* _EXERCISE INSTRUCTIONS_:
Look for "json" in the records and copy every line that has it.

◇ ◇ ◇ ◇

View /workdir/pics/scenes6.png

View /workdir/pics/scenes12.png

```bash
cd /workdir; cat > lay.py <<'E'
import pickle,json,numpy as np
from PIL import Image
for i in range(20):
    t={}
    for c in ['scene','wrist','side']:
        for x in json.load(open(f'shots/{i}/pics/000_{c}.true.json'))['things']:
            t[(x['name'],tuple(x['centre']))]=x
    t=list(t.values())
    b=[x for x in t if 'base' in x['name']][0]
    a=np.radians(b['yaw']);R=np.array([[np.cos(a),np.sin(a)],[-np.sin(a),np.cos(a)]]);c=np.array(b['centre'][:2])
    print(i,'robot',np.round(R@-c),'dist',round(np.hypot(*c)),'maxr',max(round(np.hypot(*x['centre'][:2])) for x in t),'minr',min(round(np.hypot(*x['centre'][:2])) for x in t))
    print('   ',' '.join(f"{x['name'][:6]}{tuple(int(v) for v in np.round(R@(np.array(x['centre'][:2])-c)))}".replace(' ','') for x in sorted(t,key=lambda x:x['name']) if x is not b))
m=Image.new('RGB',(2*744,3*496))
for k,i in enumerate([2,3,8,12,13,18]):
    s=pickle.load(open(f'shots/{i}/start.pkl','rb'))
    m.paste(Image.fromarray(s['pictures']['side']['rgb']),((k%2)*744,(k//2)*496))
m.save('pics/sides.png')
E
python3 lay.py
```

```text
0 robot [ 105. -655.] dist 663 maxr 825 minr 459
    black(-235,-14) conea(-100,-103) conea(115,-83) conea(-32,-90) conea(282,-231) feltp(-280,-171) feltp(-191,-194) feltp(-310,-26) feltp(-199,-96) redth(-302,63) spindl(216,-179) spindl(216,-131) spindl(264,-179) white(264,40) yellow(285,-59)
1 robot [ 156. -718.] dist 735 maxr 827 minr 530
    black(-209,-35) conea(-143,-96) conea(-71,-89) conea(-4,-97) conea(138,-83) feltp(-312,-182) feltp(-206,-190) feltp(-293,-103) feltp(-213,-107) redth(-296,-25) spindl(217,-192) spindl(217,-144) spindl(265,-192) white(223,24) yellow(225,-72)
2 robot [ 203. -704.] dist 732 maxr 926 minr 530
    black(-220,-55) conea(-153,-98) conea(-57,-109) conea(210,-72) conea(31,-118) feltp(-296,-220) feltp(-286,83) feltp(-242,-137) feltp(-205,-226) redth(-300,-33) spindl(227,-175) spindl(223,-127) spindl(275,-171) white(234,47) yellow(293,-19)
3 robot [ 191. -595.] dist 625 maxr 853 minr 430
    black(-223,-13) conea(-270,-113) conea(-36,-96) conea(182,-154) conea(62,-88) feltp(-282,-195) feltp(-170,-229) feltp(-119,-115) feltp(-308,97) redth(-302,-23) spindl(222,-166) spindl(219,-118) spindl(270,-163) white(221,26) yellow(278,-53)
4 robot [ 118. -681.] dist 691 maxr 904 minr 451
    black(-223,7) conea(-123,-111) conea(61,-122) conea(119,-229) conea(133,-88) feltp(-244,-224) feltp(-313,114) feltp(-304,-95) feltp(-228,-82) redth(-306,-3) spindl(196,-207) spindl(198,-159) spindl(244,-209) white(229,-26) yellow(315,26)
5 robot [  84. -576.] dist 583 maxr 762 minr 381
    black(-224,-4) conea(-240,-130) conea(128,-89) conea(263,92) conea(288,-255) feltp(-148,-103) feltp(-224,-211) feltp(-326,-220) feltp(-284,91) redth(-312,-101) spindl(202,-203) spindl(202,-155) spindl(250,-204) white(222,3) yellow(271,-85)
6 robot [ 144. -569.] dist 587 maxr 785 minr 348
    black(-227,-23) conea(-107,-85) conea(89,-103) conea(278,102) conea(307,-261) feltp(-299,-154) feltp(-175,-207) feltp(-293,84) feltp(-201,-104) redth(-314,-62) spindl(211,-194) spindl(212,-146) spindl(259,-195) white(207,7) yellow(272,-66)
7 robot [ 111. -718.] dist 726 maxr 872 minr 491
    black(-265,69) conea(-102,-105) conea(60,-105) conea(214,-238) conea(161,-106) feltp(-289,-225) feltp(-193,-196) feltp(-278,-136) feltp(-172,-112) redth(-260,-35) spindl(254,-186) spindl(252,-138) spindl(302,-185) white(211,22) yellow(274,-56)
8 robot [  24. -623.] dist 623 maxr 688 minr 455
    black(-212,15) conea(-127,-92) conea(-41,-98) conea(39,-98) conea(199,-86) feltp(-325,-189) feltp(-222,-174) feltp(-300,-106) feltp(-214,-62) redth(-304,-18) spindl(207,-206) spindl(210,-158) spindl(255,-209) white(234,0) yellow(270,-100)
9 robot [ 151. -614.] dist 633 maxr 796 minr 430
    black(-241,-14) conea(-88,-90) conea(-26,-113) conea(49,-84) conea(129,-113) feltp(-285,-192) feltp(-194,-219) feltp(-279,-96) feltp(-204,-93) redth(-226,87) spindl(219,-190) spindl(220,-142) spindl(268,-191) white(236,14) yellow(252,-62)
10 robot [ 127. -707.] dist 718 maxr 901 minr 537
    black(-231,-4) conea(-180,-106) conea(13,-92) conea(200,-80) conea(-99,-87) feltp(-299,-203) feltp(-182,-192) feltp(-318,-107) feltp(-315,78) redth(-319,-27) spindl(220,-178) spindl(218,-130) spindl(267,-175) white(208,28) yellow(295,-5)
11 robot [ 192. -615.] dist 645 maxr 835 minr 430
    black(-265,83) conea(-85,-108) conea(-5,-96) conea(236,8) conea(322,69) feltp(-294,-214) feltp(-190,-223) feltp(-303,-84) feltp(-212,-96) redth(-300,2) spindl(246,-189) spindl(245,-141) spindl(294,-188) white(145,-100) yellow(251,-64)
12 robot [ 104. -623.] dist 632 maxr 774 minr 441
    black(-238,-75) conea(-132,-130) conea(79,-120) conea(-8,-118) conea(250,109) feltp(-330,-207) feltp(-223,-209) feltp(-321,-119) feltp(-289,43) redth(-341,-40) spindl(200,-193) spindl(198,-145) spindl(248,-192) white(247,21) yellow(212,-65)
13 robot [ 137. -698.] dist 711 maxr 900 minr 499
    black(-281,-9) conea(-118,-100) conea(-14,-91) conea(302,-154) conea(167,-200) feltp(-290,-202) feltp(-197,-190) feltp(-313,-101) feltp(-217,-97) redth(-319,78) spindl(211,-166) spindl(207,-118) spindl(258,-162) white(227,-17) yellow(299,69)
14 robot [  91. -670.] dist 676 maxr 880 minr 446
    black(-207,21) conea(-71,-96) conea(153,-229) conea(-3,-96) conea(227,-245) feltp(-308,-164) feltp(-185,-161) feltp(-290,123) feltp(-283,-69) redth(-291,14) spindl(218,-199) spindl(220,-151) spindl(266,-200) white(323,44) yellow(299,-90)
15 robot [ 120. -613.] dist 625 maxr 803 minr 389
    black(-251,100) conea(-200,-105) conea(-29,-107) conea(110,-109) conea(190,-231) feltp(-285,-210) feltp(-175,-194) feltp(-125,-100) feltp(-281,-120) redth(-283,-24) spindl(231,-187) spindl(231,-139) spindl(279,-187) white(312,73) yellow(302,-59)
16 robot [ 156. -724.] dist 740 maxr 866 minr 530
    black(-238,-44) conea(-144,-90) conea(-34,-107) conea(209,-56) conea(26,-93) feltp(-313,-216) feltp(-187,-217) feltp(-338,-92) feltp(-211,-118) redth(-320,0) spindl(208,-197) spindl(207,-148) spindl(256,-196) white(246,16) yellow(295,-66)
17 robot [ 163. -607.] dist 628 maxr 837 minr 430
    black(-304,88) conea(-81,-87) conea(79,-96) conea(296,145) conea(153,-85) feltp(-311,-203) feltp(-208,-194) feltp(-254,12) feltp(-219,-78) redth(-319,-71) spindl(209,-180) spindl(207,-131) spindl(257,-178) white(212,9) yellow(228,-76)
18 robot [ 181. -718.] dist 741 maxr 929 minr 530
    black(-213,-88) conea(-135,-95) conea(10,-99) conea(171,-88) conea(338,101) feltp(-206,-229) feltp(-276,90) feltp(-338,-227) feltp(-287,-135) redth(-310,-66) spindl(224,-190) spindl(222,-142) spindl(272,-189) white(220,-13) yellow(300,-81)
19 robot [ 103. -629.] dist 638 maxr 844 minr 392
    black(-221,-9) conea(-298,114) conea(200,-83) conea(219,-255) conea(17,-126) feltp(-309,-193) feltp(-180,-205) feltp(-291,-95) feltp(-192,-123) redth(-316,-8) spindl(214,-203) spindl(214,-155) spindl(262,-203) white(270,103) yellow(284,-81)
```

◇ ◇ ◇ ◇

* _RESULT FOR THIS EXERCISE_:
import pickle,json,numpy as np
        for x in json.load(open(f'shots/{i}/pics/000_{c}.true.json'))['things']:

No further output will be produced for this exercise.